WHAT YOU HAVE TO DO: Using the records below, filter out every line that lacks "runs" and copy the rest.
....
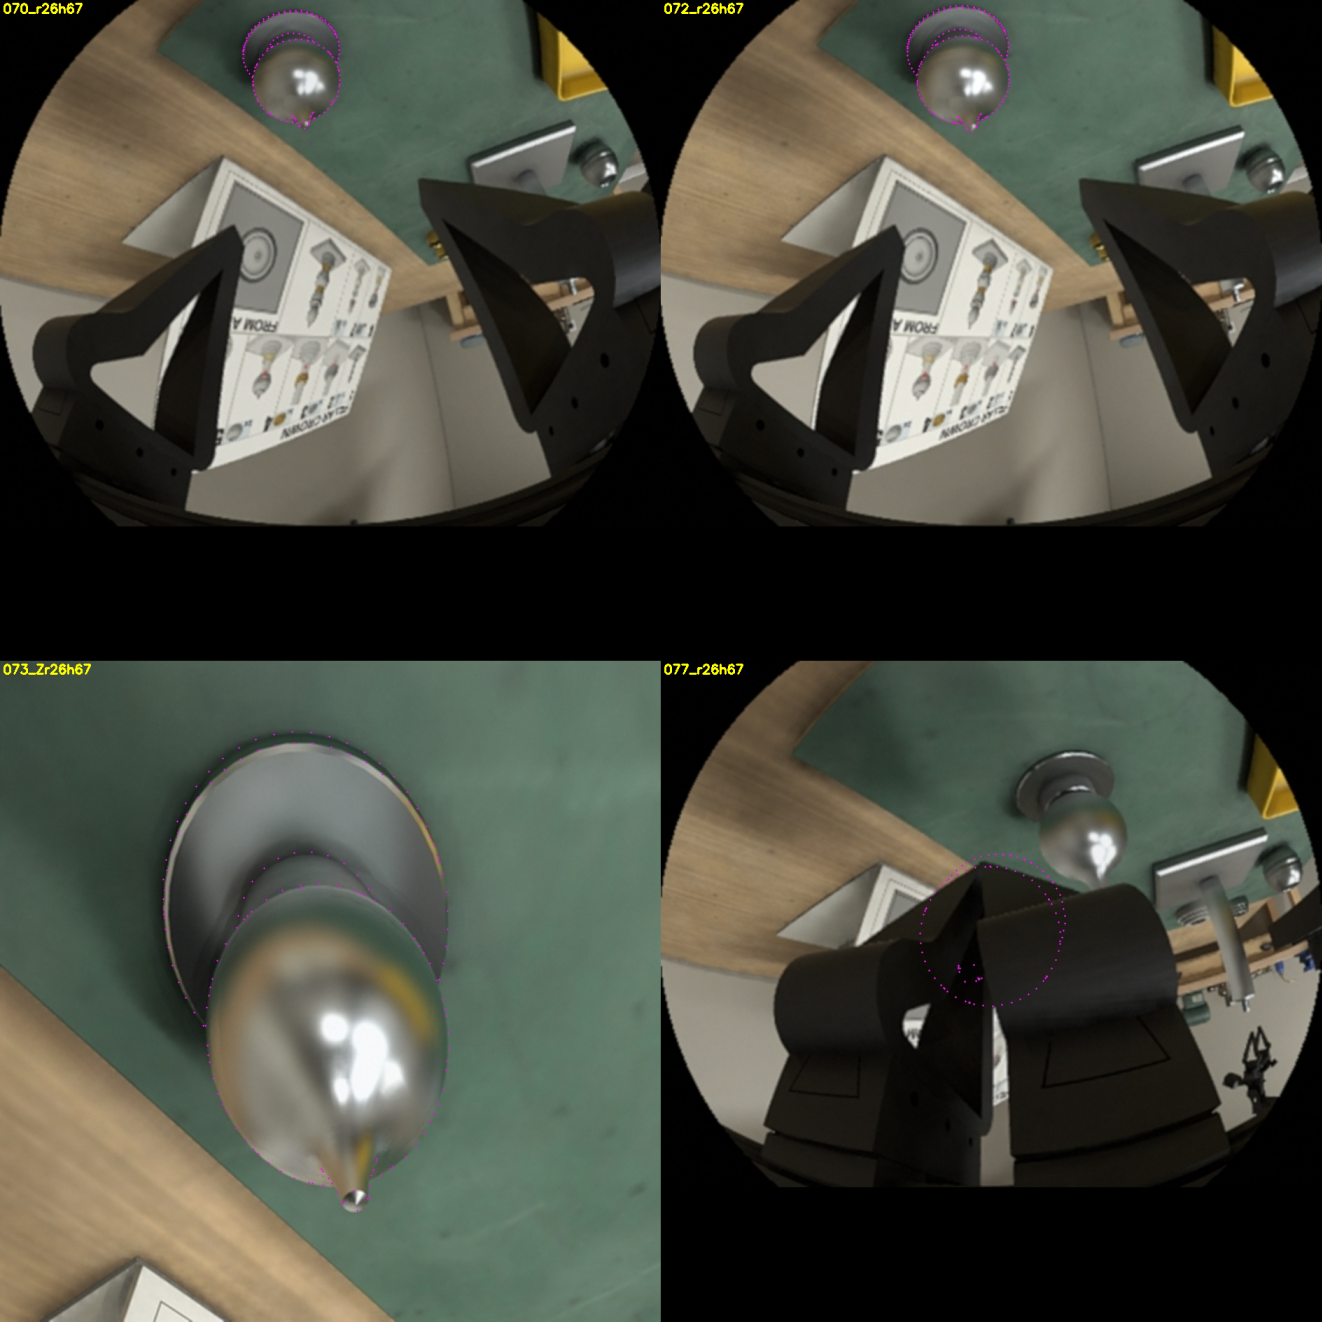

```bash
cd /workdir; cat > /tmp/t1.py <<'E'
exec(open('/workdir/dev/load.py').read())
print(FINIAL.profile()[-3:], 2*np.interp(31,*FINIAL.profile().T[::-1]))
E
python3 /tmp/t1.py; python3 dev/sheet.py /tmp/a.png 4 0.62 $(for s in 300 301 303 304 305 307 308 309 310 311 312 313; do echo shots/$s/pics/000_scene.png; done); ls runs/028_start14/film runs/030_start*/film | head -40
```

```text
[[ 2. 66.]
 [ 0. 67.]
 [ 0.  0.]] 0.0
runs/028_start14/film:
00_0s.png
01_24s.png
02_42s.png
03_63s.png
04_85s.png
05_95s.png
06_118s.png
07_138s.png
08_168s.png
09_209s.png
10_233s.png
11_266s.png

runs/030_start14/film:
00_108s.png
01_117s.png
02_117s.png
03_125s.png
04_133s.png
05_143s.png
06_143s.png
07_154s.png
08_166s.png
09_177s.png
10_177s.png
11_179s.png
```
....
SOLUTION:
python3 /tmp/t1.py; python3 dev/sheet.py /tmp/a.png 4 0.62 $(for s in 300 301 303 304 305 307 308 309 310 311 312 313; do echo shots/$s/pics/000_scene.png; done); ls runs/028_start14/film runs/030_start*/film | head -40
runs/028_start14/film:
runs/030_start14/film:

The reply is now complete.